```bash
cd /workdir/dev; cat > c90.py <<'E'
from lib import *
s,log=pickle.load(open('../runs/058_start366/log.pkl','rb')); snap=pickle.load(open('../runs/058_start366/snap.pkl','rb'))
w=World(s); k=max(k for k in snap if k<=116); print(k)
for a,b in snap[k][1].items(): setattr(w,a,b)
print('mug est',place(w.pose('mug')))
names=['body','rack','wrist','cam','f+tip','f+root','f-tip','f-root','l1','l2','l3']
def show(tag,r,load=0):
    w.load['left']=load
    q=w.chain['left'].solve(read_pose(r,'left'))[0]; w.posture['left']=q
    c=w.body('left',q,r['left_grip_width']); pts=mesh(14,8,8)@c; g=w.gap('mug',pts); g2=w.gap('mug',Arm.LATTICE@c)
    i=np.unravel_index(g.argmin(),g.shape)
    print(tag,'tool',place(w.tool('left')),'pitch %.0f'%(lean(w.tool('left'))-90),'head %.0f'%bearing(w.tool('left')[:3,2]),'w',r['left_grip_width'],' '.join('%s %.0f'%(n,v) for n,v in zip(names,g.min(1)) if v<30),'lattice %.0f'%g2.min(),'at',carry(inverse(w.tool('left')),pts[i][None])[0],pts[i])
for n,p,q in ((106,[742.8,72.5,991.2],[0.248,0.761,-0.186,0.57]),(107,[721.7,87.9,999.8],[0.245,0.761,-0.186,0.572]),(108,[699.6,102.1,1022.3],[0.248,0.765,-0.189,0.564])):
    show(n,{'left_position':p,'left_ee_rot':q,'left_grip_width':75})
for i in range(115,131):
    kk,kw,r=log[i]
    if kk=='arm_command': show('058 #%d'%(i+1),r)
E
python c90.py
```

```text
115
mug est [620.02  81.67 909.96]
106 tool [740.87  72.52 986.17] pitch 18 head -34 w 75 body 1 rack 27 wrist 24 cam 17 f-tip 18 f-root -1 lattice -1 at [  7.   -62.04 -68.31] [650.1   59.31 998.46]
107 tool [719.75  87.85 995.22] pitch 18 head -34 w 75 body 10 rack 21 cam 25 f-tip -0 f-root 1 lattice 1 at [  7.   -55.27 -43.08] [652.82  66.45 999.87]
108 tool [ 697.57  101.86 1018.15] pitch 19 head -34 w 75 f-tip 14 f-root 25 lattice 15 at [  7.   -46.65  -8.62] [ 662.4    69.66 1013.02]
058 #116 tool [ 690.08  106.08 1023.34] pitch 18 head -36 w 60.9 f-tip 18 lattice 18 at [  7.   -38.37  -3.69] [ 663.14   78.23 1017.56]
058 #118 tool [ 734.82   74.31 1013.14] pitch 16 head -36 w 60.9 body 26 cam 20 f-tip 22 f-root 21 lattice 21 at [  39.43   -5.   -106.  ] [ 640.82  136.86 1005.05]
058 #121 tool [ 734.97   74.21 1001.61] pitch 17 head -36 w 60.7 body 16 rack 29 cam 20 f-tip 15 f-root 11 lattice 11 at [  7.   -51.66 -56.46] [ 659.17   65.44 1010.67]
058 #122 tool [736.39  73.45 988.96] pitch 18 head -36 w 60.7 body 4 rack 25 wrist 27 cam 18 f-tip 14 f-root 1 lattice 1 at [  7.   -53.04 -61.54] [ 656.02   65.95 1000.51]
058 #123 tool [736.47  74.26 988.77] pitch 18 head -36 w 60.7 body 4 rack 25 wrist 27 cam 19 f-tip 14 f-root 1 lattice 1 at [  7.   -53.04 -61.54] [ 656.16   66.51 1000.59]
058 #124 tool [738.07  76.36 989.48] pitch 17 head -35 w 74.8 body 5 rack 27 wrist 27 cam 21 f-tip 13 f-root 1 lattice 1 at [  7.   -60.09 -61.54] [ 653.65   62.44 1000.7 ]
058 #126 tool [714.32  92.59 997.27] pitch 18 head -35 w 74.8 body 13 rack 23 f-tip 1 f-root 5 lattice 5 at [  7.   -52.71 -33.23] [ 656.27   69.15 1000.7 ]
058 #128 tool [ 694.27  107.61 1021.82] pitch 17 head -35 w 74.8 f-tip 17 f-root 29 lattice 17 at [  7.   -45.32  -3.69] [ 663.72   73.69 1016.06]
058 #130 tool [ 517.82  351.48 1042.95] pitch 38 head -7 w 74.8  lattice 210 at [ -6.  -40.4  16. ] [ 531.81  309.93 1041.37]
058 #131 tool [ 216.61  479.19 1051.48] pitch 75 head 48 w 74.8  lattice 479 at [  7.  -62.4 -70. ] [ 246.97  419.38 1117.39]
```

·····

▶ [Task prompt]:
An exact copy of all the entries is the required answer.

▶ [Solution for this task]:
```bash
cd /workdir/dev; cat > c90.py <<'E'
from lib import *
s,log=pickle.load(open('../runs/058_start366/log.pkl','rb')); snap=pickle.load(open('../runs/058_start366/snap.pkl','rb'))
w=World(s); k=max(k for k in snap if k<=116); print(k)
for a,b in snap[k][1].items(): setattr(w,a,b)
print('mug est',place(w.pose('mug')))
names=['body','rack','wrist','cam','f+tip','f+root','f-tip','f-root','l1','l2','l3']
def show(tag,r,load=0):
    w.load['left']=load
    q=w.chain['left'].solve(read_pose(r,'left'))[0]; w.posture['left']=q
    c=w.body('left',q,r['left_grip_width']); pts=mesh(14,8,8)@c; g=w.gap('mug',pts); g2=w.gap('mug',Arm.LATTICE@c)
    i=np.unravel_index(g.argmin(),g.shape)
    print(tag,'tool',place(w.tool('left')),'pitch %.0f'%(lean(w.tool('left'))-90),'head %.0f'%bearing(w.tool('left')[:3,2]),'w',r['left_grip_width'],' '.join('%s %.0f'%(n,v) for n,v in zip(names,g.min(1)) if v<30),'lattice %.0f'%g2.min(),'at',carry(inverse(w.tool('left')),pts[i][None])[0],pts[i])
for n,p,q in ((106,[742.8,72.5,991.2],[0.248,0.761,-0.186,0.57]),(107,[721.7,87.9,999.8],[0.245,0.761,-0.186,0.572]),(108,[699.6,102.1,1022.3],[0.248,0.765,-0.189,0.564])):
    show(n,{'left_position':p,'left_ee_rot':q,'left_grip_width':75})
for i in range(115,131):
    kk,kw,r=log[i]
    if kk=='arm_command': show('058 #%d'%(i+1),r)
E
python c90.py
```

```text
115
mug est [620.02  81.67 909.96]
106 tool [740.87  72.52 986.17] pitch 18 head -34 w 75 body 1 rack 27 wrist 24 cam 17 f-tip 18 f-root -1 lattice -1 at [  7.   -62.04 -68.31] [650.1   59.31 998.46]
107 tool [719.75  87.85 995.22] pitch 18 head -34 w 75 body 10 rack 21 cam 25 f-tip -0 f-root 1 lattice 1 at [  7.   -55.27 -43.08] [652.82  66.45 999.87]
108 tool [ 697.57  101.86 1018.15] pitch 19 head -34 w 75 f-tip 14 f-root 25 lattice 15 at [  7.   -46.65  -8.62] [ 662.4    69.66 1013.02]
058 #116 tool [ 690.08  106.08 1023.34] pitch 18 head -36 w 60.9 f-tip 18 lattice 18 at [  7.   -38.37  -3.69] [ 663.14   78.23 1017.56]
058 #118 tool [ 734.82   74.31 1013.14] pitch 16 head -36 w 60.9 body 26 cam 20 f-tip 22 f-root 21 lattice 21 at [  39.43   -5.   -106.  ] [ 640.82  136.86 1005.05]
058 #121 tool [ 734.97   74.21 1001.61] pitch 17 head -36 w 60.7 body 16 rack 29 cam 20 f-tip 15 f-root 11 lattice 11 at [  7.   -51.66 -56.46] [ 659.17   65.44 1010.67]
058 #122 tool [736.39  73.45 988.96] pitch 18 head -36 w 60.7 body 4 rack 25 wrist 27 cam 18 f-tip 14 f-root 1 lattice 1 at [  7.   -53.04 -61.54] [ 656.02   65.95 1000.51]
058 #123 tool [736.47  74.26 988.77] pitch 18 head -36 w 60.7 body 4 rack 25 wrist 27 cam 19 f-tip 14 f-root 1 lattice 1 at [  7.   -53.04 -61.54] [ 656.16   66.51 1000.59]
058 #124 tool [738.07  76.36 989.48] pitch 17 head -35 w 74.8 body 5 rack 27 wrist 27 cam 21 f-tip 13 f-root 1 lattice 1 at [  7.   -60.09 -61.54] [ 653.65   62.44 1000.7 ]
058 #126 tool [714.32  92.59 997.27] pitch 18 head -35 w 74.8 body 13 rack 23 f-tip 1 f-root 5 lattice 5 at [  7.   -52.71 -33.23] [ 656.27   69.15 1000.7 ]
058 #128 tool [ 694.27  107.61 1021.82] pitch 17 head -35 w 74.8 f-tip 17 f-root 29 lattice 17 at [  7.   -45.32  -3.69] [ 663.72   73.69 1016.06]
058 #130 tool [ 517.82  351.48 1042.95] pitch 38 head -7 w 74.8  lattice 210 at [ -6.  -40.4  16. ] [ 531.81  309.93 1041.37]
058 #131 tool [ 216.61  479.19 1051.48] pitch 75 head 48 w 74.8  lattice 479 at [  7.  -62.4 -70. ] [ 246.97  419.38 1117.39]
```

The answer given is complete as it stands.